Johnson A L, Probst C W, Decamp C E, Rosenstein D S, Hauptman J G, Weaver B T, Kern T L
Department of Small Animal Clinical Sciences, College of Veterinary Medicine, Michigan State University, East Lansing, MI 48824, USA.
Vet Surg. 2001 Mar-Apr;30(2):140-50. doi: 10.1053/jvet.2001.21391.
To compare trochlear block recession (TBR) to trochlear wedge recession (TWR) with regards to patellar depth (percentage of patellar volume under the trochlear ridges), patellar articular contact, percentage of recessed trochlear surface area, and resistance to patellar luxation.
In vitro computed tomography (CT) and biomechanical evaluation using a cadaver model.
Twelve normal, large-breed canine cadavers.

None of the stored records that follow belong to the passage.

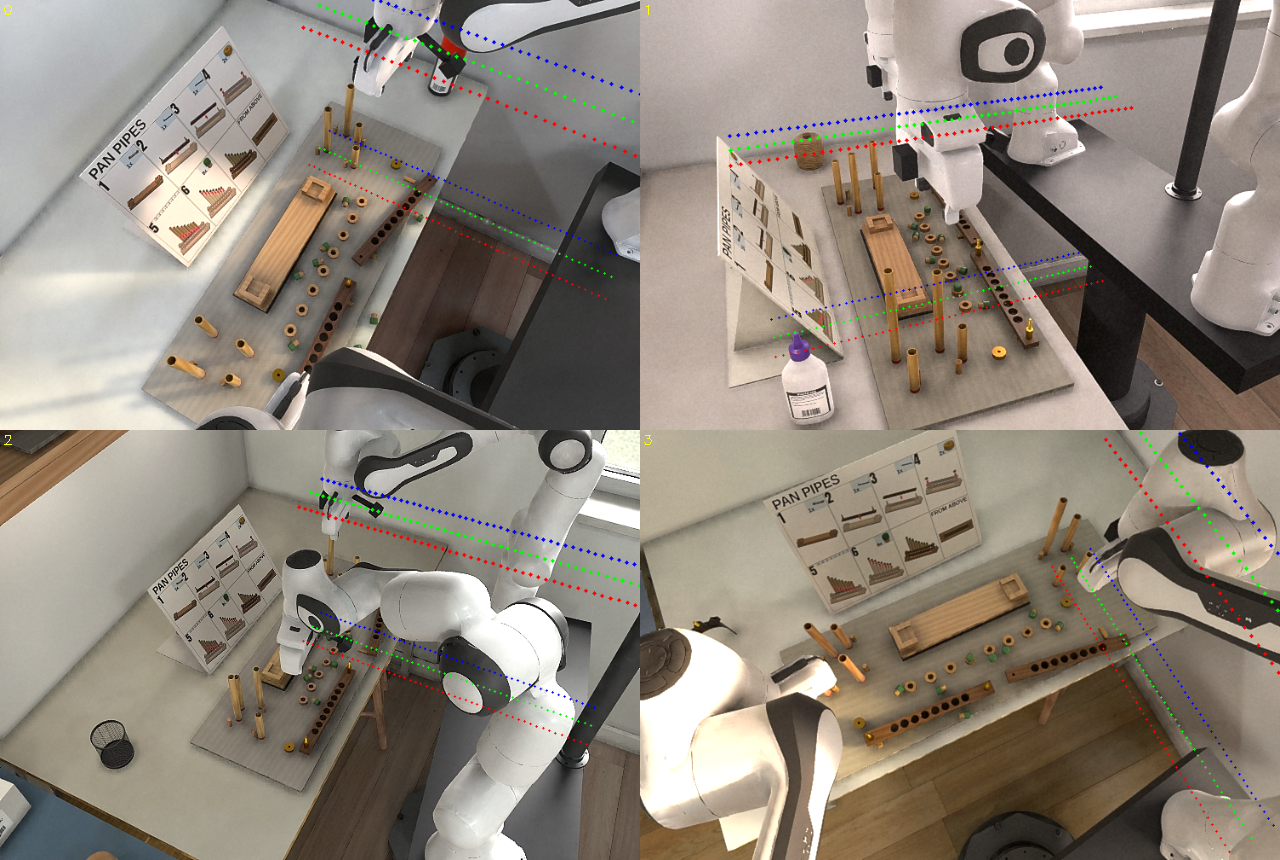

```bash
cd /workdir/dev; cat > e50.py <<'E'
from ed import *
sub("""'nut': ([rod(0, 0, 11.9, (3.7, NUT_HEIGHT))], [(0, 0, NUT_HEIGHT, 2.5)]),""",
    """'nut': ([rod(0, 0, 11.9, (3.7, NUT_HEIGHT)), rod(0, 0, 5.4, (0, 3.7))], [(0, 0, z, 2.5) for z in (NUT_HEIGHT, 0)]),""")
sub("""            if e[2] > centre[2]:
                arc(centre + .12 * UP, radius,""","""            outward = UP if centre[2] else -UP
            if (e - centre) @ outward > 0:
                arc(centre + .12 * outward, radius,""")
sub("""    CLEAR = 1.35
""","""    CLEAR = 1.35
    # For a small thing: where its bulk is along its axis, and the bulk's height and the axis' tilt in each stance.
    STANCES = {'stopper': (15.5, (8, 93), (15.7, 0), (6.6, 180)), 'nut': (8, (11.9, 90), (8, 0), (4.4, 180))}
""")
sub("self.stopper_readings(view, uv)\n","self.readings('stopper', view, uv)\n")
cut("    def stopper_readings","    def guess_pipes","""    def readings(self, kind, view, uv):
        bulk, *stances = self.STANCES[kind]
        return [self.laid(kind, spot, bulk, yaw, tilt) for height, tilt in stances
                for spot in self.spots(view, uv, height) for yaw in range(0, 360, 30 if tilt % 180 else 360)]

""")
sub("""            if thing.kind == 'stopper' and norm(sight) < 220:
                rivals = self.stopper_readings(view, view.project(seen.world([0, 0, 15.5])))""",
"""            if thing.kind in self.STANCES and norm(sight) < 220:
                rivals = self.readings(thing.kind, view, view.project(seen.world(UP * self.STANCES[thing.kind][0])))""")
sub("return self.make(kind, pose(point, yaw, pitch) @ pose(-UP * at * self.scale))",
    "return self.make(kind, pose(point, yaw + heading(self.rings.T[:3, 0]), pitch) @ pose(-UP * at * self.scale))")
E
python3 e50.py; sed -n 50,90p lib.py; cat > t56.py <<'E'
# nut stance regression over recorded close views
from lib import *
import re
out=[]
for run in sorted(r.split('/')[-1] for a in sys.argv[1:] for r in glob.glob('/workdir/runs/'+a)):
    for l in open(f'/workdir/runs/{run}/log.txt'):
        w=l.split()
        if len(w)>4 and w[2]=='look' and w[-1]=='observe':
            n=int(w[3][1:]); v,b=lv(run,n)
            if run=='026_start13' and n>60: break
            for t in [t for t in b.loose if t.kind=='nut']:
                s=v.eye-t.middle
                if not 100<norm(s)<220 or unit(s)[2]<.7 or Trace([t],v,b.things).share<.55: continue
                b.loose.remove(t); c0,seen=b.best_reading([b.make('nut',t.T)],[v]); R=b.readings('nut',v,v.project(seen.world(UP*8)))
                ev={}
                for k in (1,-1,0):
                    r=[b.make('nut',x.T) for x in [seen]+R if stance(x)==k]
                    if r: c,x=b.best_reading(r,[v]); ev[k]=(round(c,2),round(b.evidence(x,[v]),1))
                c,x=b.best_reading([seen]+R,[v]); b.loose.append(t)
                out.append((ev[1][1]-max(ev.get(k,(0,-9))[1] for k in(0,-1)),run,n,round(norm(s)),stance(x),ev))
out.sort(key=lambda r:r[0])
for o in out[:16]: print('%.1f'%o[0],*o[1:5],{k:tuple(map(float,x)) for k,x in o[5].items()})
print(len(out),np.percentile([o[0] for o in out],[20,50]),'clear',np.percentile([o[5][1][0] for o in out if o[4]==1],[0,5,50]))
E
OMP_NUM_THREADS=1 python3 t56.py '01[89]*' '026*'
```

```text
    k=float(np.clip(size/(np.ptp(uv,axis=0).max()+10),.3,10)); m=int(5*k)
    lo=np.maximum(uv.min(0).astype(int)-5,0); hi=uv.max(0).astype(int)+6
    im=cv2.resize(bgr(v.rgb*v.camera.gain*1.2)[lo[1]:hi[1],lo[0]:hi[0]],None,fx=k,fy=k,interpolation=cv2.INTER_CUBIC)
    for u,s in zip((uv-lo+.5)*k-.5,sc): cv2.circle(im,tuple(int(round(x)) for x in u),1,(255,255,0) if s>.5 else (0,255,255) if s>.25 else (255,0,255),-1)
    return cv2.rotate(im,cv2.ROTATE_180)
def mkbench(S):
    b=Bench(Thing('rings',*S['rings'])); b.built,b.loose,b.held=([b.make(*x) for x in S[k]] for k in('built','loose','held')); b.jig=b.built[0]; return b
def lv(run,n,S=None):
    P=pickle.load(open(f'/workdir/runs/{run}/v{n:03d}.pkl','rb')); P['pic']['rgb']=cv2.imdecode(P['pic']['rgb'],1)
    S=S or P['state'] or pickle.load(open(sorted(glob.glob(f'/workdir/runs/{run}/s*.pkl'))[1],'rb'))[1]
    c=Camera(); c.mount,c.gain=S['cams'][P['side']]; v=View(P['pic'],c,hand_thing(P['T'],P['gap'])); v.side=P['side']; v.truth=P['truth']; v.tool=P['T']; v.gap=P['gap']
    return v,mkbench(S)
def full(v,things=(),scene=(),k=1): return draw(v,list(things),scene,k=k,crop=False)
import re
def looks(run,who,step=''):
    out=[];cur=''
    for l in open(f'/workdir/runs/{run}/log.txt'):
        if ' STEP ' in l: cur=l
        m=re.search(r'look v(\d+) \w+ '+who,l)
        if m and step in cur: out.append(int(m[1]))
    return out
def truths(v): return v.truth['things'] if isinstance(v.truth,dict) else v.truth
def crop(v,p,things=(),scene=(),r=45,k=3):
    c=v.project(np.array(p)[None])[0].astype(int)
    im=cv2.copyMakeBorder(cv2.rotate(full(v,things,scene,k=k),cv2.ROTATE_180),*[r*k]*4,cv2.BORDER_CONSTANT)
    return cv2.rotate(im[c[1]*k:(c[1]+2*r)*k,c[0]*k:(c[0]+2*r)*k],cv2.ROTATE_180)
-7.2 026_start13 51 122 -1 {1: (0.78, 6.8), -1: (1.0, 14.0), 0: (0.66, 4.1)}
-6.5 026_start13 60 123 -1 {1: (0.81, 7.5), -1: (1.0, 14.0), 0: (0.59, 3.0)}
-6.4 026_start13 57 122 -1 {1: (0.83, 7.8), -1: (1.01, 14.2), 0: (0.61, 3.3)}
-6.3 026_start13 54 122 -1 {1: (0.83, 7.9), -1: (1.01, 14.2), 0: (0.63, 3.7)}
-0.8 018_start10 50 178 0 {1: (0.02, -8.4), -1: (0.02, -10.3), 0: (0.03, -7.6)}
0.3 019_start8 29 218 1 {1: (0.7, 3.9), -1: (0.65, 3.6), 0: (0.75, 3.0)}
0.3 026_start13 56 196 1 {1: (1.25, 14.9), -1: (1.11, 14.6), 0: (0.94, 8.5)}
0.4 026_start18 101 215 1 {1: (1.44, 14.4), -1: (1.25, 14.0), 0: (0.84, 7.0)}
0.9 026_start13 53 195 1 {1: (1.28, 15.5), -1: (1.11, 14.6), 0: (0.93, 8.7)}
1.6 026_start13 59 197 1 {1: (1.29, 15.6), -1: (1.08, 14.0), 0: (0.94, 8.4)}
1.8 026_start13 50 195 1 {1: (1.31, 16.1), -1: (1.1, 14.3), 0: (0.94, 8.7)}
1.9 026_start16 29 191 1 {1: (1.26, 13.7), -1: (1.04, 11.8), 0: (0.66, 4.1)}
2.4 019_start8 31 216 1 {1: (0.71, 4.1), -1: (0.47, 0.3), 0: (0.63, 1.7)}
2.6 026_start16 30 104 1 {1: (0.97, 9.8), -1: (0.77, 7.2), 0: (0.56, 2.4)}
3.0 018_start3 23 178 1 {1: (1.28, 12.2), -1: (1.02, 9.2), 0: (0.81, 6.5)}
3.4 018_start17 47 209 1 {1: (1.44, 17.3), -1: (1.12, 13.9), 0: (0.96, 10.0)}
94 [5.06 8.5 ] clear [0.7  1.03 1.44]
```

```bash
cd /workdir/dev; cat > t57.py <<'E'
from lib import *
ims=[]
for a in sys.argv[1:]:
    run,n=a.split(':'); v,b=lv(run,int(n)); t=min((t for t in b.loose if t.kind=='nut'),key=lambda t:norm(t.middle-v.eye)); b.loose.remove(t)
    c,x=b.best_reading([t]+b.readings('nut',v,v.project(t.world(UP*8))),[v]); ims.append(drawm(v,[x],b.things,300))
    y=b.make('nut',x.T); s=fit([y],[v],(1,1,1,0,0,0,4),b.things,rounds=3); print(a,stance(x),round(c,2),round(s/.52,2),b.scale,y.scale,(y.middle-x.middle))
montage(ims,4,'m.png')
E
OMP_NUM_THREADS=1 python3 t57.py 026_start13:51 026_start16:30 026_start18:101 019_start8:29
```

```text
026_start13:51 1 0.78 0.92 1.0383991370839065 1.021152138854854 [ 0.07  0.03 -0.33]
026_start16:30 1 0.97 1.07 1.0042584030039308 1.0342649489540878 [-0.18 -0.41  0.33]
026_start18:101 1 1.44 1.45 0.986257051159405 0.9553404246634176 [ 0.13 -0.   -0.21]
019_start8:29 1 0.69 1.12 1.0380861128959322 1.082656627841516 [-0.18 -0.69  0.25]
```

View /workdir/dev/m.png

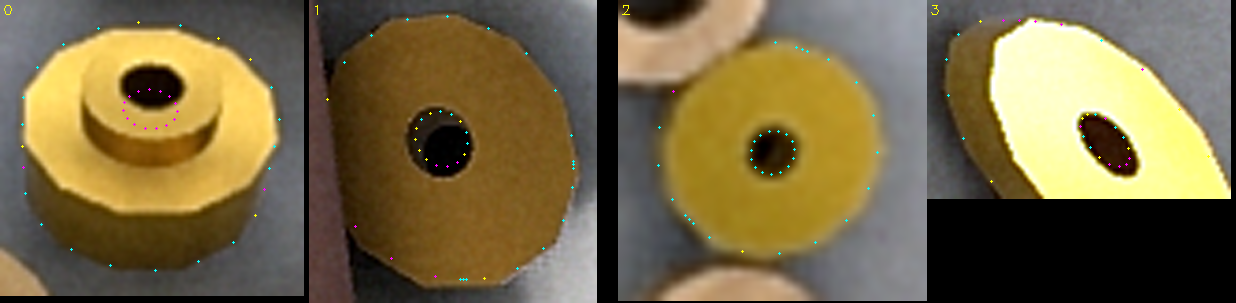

Bilateral pelvic limb specimens with intact stifle joints were mounted on a positioning device. The femoral trochlear ridges were reduced to provide a standard shallow trochlea. TBR or TWR was performed to a standard depth randomly on paired specimens. CT and biomechanical evaluations were performed pre- and postoperatively in both an extended (148 degrees ) and flexed (113 degrees ) stifle position. CT images were digitized and measurements made using an image-analysis software program. Biomechanical testing consisted of applying 40 degrees of internal tibial rotation and documenting patellar luxation.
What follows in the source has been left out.